WASHINGTON -- Medicare's hospital insurance fund will run out of money as early as the year 2000, but other Medicare and Social Security trust funds remain solvent, annual reports on the trust funds say.
Based on projected program growth, income and expenses, the Social Security and Medicare trustees issued reports late Thursday estimating the financial status of the government trust funds.
Of the four trust funds, two are in relatively good shape and two require strengthening.
The Medicare hospital insurance trust fund 'is severely out of financial balance,' the report said. Rapidly rising health care costs and declining employee contributions could result in insolvency between 2000 and 2009.

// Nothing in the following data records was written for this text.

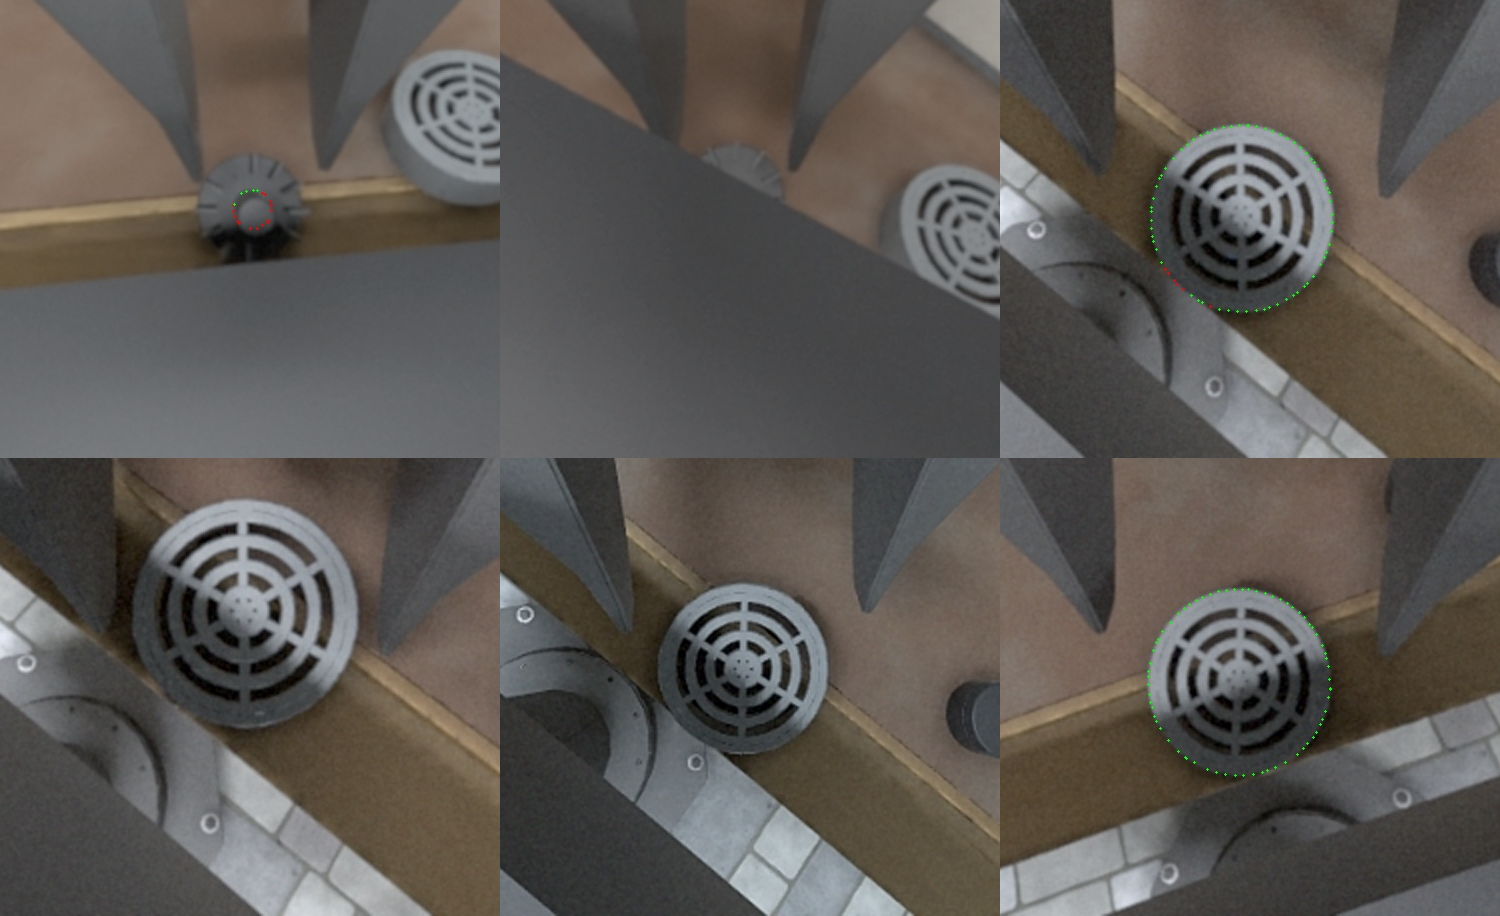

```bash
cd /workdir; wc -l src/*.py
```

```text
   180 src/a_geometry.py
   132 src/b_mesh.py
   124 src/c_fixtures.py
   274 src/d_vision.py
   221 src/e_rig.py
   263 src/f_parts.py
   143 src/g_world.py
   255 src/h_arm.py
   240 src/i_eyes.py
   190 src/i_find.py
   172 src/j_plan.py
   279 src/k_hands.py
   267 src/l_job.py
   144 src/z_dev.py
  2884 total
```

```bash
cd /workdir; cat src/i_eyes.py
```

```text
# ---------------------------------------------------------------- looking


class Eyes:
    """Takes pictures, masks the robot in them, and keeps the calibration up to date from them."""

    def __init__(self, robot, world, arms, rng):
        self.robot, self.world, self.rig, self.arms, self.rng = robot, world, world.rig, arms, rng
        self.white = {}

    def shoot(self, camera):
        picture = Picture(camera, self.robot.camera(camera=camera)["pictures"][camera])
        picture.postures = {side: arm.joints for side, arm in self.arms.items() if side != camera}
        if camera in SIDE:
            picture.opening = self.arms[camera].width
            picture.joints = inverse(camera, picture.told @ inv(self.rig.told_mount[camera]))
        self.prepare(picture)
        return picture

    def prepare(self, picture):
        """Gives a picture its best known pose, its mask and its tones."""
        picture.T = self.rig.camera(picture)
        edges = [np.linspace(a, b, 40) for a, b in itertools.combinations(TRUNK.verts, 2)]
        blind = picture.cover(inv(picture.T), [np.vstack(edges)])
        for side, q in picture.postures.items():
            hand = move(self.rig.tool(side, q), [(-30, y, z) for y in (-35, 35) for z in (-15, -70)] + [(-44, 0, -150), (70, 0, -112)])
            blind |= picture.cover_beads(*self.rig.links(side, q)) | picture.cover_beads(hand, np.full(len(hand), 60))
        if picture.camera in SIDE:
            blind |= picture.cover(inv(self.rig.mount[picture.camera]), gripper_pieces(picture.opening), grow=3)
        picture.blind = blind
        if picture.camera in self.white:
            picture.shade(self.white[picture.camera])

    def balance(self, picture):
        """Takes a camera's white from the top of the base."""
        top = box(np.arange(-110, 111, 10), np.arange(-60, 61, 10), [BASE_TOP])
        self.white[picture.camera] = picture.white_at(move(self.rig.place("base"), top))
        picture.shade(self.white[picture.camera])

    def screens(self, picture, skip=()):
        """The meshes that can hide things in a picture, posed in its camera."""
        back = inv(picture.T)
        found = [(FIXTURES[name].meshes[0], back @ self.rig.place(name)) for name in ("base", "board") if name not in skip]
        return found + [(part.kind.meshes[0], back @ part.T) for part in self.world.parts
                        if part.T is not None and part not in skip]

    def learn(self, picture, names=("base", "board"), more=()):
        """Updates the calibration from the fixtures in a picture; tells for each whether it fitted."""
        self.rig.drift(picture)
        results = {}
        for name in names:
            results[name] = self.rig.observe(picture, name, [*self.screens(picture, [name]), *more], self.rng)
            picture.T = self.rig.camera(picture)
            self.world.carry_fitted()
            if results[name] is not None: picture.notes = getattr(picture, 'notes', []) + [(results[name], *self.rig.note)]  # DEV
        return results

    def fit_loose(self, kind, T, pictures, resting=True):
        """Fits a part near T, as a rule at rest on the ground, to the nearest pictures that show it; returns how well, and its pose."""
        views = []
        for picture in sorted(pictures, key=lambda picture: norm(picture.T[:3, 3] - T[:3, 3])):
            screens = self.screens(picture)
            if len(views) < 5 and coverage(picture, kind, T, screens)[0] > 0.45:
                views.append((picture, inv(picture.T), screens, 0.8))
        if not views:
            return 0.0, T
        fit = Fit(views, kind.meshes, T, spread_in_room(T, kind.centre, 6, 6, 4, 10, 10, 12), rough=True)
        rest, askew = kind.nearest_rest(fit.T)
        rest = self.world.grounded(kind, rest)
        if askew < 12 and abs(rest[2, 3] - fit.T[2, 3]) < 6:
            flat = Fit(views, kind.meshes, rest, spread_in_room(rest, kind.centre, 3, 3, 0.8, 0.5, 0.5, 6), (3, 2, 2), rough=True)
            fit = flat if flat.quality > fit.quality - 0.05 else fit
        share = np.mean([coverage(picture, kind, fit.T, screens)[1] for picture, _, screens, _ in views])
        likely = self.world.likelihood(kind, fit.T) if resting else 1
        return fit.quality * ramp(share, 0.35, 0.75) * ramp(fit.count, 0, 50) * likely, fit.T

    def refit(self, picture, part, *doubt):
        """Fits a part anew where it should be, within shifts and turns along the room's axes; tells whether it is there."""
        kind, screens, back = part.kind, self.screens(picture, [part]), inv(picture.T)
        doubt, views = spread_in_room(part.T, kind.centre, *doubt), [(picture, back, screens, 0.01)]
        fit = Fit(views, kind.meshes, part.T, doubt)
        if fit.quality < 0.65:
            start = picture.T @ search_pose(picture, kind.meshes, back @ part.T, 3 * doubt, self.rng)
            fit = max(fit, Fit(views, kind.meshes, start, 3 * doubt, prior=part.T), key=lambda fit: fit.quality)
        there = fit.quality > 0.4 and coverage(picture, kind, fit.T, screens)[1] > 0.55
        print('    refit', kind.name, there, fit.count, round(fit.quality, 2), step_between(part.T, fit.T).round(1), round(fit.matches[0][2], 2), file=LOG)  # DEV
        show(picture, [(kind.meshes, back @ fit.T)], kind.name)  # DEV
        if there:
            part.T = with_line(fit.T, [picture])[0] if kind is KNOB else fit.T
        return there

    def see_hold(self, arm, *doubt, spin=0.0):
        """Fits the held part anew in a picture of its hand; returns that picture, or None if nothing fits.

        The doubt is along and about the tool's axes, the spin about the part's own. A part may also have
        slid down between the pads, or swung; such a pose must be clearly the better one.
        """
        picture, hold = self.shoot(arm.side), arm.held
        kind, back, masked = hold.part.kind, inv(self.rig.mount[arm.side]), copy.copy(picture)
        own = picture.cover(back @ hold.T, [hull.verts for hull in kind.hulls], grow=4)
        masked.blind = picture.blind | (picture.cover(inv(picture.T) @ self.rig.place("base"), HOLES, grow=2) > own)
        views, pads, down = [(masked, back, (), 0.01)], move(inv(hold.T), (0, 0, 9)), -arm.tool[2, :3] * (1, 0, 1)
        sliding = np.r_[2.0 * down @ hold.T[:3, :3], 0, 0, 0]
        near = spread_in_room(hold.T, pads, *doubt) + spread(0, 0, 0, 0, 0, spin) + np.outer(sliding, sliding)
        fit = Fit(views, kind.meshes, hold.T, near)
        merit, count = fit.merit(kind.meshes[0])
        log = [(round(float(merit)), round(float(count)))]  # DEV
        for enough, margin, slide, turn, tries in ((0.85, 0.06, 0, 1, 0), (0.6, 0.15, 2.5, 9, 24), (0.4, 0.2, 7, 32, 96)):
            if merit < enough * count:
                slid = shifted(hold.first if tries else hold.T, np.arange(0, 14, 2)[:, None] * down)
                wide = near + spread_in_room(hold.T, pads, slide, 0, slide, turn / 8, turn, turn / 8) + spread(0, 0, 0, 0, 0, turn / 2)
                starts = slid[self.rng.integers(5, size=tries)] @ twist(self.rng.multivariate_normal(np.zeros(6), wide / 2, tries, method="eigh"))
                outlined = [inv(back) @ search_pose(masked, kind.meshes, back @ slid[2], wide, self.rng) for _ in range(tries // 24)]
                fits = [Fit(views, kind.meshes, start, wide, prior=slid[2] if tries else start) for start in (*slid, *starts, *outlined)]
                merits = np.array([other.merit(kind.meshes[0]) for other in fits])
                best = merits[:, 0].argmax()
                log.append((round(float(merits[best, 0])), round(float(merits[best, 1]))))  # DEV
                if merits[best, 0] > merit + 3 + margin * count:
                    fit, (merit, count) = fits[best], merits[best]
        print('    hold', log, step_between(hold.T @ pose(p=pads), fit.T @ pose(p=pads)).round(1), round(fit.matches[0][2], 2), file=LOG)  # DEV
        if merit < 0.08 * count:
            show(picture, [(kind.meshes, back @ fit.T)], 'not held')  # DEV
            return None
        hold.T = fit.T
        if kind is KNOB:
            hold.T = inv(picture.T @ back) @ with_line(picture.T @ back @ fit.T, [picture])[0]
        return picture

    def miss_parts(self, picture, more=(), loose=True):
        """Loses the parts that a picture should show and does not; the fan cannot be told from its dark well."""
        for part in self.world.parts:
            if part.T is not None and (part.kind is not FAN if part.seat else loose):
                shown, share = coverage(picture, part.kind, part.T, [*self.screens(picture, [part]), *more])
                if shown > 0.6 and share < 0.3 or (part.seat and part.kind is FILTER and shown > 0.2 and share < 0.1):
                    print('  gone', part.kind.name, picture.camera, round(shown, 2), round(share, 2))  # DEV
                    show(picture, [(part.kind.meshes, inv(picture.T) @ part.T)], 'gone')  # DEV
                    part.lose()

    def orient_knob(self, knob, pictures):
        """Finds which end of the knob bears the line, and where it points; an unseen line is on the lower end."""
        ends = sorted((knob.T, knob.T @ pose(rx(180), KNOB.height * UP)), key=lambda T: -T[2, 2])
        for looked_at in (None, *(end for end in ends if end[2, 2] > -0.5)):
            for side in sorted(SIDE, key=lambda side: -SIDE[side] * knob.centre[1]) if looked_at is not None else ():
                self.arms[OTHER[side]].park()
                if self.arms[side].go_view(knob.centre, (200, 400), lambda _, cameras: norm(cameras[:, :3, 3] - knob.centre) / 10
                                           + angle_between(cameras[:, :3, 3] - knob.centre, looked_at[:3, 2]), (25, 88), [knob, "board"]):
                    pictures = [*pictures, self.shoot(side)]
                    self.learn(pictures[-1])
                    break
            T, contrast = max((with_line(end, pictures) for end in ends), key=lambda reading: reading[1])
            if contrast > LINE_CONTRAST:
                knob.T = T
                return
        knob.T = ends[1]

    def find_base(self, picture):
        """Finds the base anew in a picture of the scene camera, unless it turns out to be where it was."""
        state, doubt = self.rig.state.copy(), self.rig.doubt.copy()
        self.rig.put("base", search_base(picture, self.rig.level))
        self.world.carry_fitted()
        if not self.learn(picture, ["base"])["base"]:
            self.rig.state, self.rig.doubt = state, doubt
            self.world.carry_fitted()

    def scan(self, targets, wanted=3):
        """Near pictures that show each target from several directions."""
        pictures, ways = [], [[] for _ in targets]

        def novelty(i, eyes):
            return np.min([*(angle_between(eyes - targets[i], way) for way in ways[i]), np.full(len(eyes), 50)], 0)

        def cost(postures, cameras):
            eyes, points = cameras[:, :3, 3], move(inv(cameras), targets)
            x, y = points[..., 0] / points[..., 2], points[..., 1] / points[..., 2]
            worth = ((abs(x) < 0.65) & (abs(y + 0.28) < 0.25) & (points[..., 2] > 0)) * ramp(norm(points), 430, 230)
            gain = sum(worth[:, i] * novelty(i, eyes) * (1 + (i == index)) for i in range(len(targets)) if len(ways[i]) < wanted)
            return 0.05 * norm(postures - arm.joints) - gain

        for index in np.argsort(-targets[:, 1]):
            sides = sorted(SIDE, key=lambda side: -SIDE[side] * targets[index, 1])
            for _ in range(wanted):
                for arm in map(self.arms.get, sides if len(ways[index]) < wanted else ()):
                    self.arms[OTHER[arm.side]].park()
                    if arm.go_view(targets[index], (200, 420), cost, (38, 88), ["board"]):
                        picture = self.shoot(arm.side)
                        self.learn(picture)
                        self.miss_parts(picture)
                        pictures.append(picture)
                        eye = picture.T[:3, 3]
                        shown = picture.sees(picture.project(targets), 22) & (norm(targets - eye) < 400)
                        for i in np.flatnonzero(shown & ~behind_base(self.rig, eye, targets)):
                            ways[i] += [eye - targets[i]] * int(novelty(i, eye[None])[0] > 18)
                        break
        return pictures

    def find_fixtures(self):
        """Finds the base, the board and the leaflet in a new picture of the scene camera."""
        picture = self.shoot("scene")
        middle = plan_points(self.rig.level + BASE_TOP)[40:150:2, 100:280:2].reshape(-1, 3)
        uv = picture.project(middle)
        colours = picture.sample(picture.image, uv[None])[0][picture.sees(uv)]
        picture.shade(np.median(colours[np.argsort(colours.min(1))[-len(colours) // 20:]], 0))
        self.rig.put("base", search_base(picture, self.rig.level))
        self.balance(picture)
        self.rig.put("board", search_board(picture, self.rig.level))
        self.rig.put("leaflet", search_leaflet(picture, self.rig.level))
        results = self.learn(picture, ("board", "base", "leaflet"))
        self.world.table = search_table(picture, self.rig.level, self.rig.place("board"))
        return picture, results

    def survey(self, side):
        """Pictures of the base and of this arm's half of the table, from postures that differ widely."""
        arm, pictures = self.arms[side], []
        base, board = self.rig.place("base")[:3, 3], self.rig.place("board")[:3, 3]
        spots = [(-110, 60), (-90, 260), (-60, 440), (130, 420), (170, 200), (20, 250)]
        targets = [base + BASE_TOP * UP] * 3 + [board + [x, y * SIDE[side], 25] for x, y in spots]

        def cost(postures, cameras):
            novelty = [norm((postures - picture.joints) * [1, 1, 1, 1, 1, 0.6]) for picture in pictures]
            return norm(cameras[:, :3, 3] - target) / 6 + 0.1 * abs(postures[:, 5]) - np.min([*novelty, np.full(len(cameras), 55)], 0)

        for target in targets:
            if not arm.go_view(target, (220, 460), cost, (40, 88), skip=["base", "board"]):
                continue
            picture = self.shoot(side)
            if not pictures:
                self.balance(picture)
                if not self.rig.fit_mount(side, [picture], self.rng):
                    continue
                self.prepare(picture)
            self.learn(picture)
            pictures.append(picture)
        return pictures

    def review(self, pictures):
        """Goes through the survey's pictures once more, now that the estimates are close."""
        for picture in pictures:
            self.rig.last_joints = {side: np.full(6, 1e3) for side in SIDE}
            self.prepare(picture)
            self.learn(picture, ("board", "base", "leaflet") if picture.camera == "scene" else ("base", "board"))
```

Currently, there are about four covered workers supporting each person actually enrolled in the Medicare hospital insurance program. In the next century, the ratio is projected to drop, to about two covered workers supporting each enrollee.
'Under all the assumptions, the hospital insurance trust fund is projected to become exhausted even before the major demographic shift begins to occur,' the report said.
The trustees urged congressional action to curb cost increases, including perhaps a comprehensive health care reform package.
Social Security's Disability Insurance Trust Fund will run out of funds by 1997 unless more of the Social Security tax is allocated toward it. Currently, 5.6 percent of the tax is allocated to the Old Age and Survivor's Insurance fund and 0.6 percent is allocated to the Disability Insurance fund.
Such a reallocation would shift funds from the more solvent to the underfunded one but would not require a tax increase.
The trustees also raised concerns about the Medicare Supplementary Medical Insurance program because -- while the fund is sufficient to cover program costs -- those costs have risen 36 percent faster than the economy.
Members of the board are Treasury Secretary Nicholas Brady, Labor Secretary Lynn Martin, Health and Human Services Secretary Louis Sullivan, former Social Security Commissioner Stanford Ross, and former Assistant Labor Secretary David Walker. Ross and Walker are public trustees appointed by the president and confirmed by the Senate for four-year terms.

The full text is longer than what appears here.